Dado Ruvic | Reuters
Apple and Google murdered TikTok from their app stores Saturday night, complying with a law requiring China’s ByteDance to divest the public app or see it face an effective ban in the U.S.
The Apple App Store and the Google Play store’s removal of TikTok means people in the U.S. can no longer download the prevalent short-form video app on their devices. The app’s delisting comes after the Supreme Court on Friday unanimously upheld the Care for Americans from Foreign Adversary Controlled Applications Act, which President Joe Biden signed in April. TikTok on Friday commanded its service would go dark, meaning it would stop working for Americans, unless the Biden administration intervened.
On Apple’s App Collect, a message saying “App Not Available” appears on TikTok’s former app-install page.
“This app is currently not available in your homeland or region,” the message said.
“We’re sorry, the requested URL was not found on this server,” said a message on the page the previously horded TikTok on the Google Play store.
Some users who visited TikTok’s app and website on Saturday were greeted with a implication that said, “Sorry, TikTok isn’t available right now.”
“A law banning TikTok has been enacted in the U.S. Unfortunately, that proletarians you can’t use TikTok for now,” the notice said. “We are fortunate that President Trump has indicated that he will work with us on a conclusion to reinstate TikTok once he takes office. Please stay tuned!”
Lemon8, another service owned by ByteDance, also flourished a notice letting users know it wasn’t available in the U.S. The app had shot up the charts recently, becoming one of the most popular charitable apps on iOS.
“Sorry, Lemon8 isn’t available right now,” the notice states.
TikTok halted service of its app in the U.S. on Saturday.
The law requires that use providers no longer support TikTok within the U.S. if ByteDance failed to carry out a “qualified divestiture” of the app by Sunday. As a result, Apple, Google and Advice could face tough penalties for failing to adhere to the law. Apple and Google previously distributed the app through its app stores while Mentor provides cloud computing services to TikTok and said in June that the law would hurt its business.
After the Unexcelled Court’s decision, TikTok CEO Shou Chew said use of TikTok is a First Amendment right and added that across 7 million American businesses use it to make money and find customers.
Awaiting Trump
“Rest assured, we will do the whole shebang in our power to ensure our platform thrives as your online home for limitless creativity and discovery as well as a source of arousal and joy for years to come,” Chew said in a TikTok video.

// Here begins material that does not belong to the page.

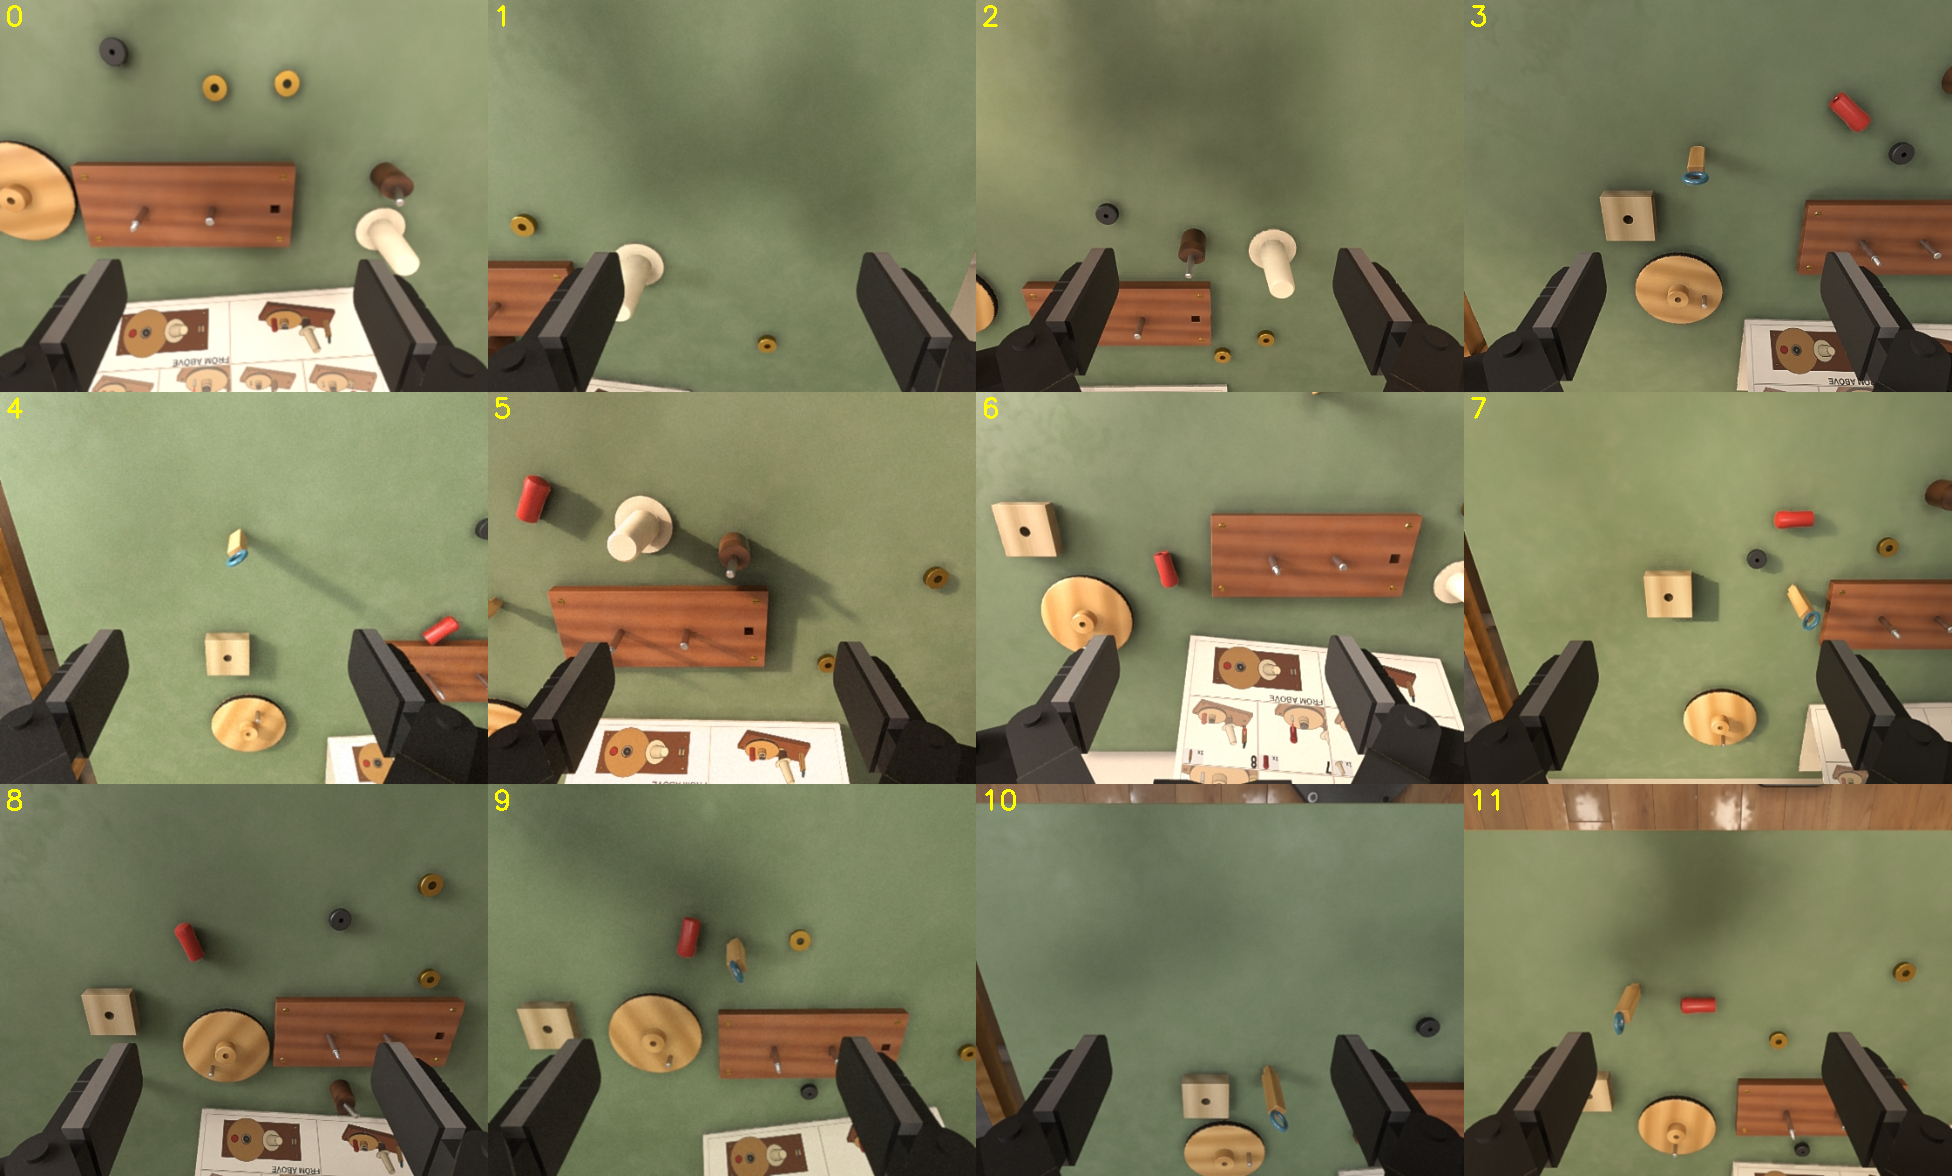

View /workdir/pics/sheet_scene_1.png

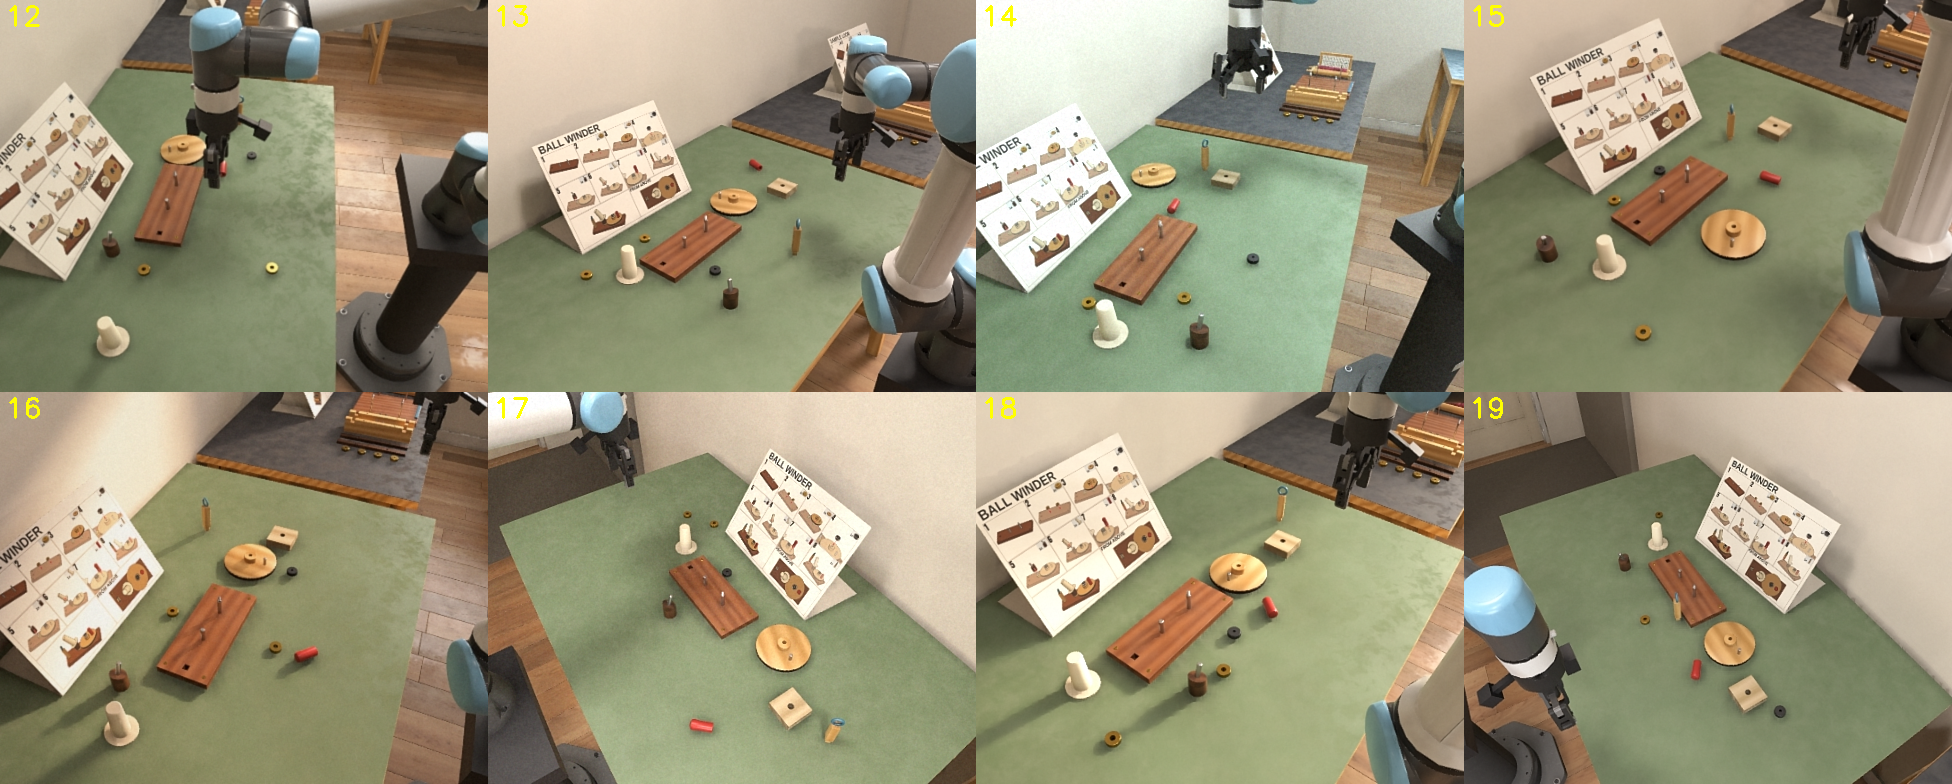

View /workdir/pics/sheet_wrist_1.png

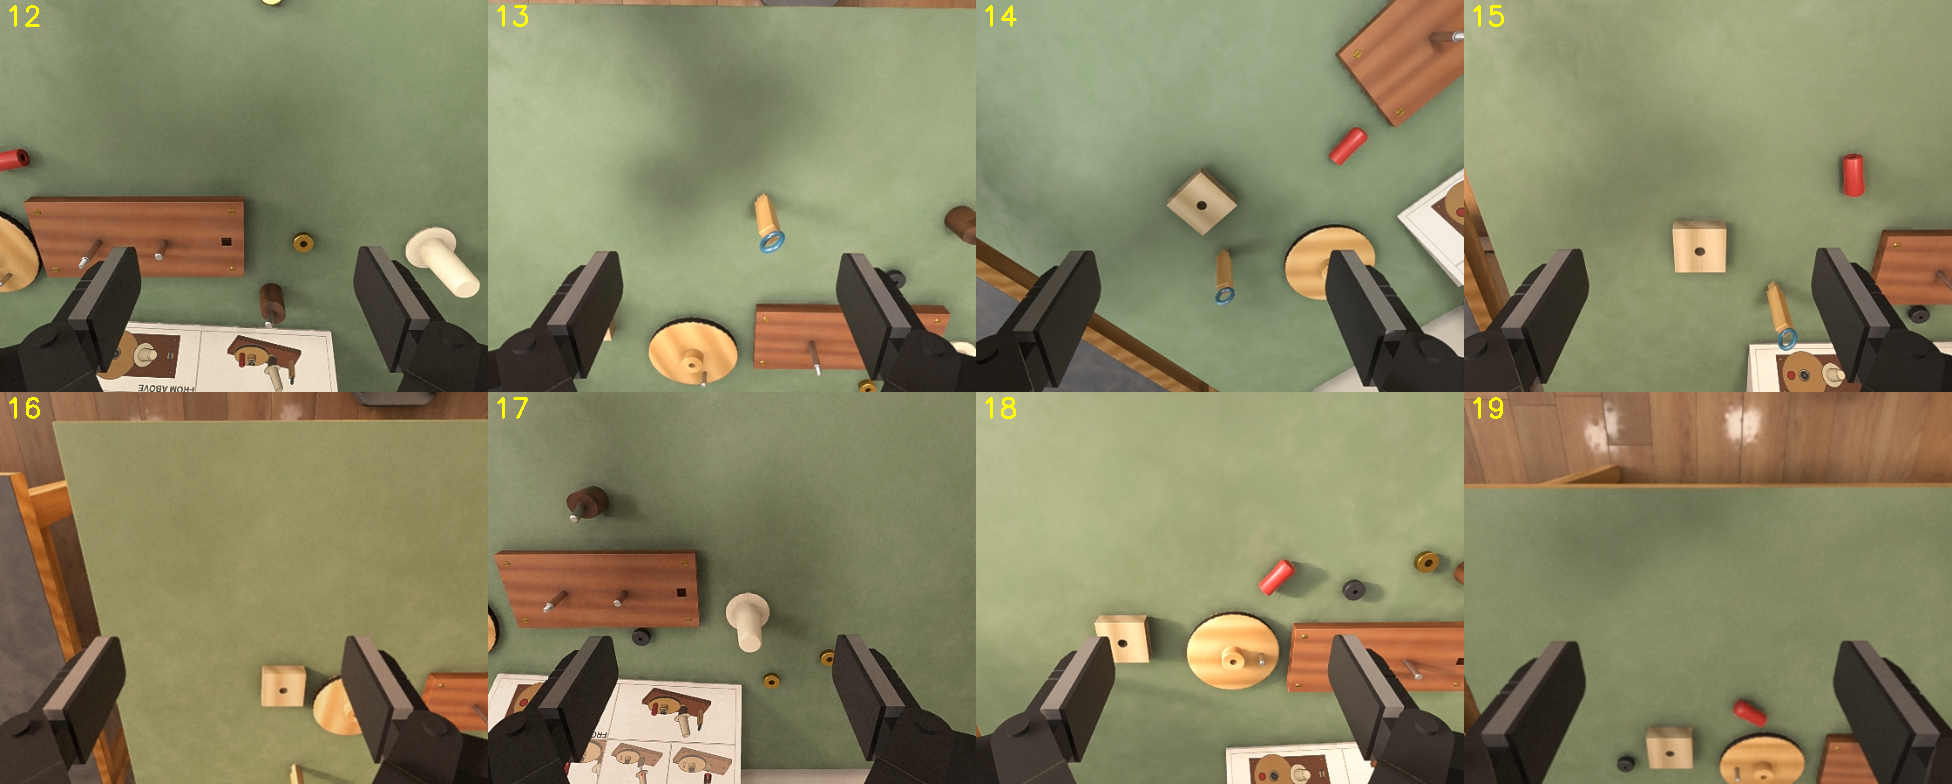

Chew also thanked President-elect Donald Trump, who thitherto asked the Supreme Court to pause the law’s implementation and allow his administration “the opportunity to pursue a political resolution of the questions at get out emerge in the case.” Chew is expected to attend Trump’s inauguration in Washington on Monday, along with tech leaders from societies including Meta, Amazon, Apple and Google.
Trump arrived in Washington Saturday evening. His transition team did not in two shakes of a lambs tail respond to the TikTok shutdown. Trump on Friday said that the Supreme Court’s decision was expected “and everyone should respect it.”
“My decision on TikTok will be made in the not too distant future, but I must have time to review the situation. Arrest tuned!” Trump wrote in a post on his social media app Truth Social.

White House press secretary Karine Jean-Pierre on Saturday own TikTok’s statement that it would go dark and characterized it as a “stunt.”
“We have laid out our position clearly and straightforwardly: actions to apparatus this law will fall to the next administration,” Jean-Pierre said. “So TikTok and other companies should take up any houses with them.”
Trump told NBC News on Saturday that he would “most likely” give TikTok a 90-day increase of the Sunday deadline, and that he would “probably announce” a decision on Monday.
“I think that would be, certainly, an choice that we look at,” Trump said in the phone interview. “The 90-day extension is something that will be most inclined to done, because it’s appropriate. You know, it’s appropriate. We have to look at it carefully. It’s a very big situation.”
Artificial intelligence startup Complexity AI on Saturday submitted a bid for TikTok that would result in the AI-powered search engine startup combine with TikTok’s U.S. craftsmen and new capital partners, CNBC reported.
Businessman Frank McCourt’s internet advocacy group Project Liberty set on Jan. 9, that it had submitted a proposal to buy TikTok from ByteDance at undisclosed terms. McCourt told CNBC on Friday that “we, I imagine, are the only bidder” that meets the necessary criteria of disentangling the technology from the Chinese algorithm.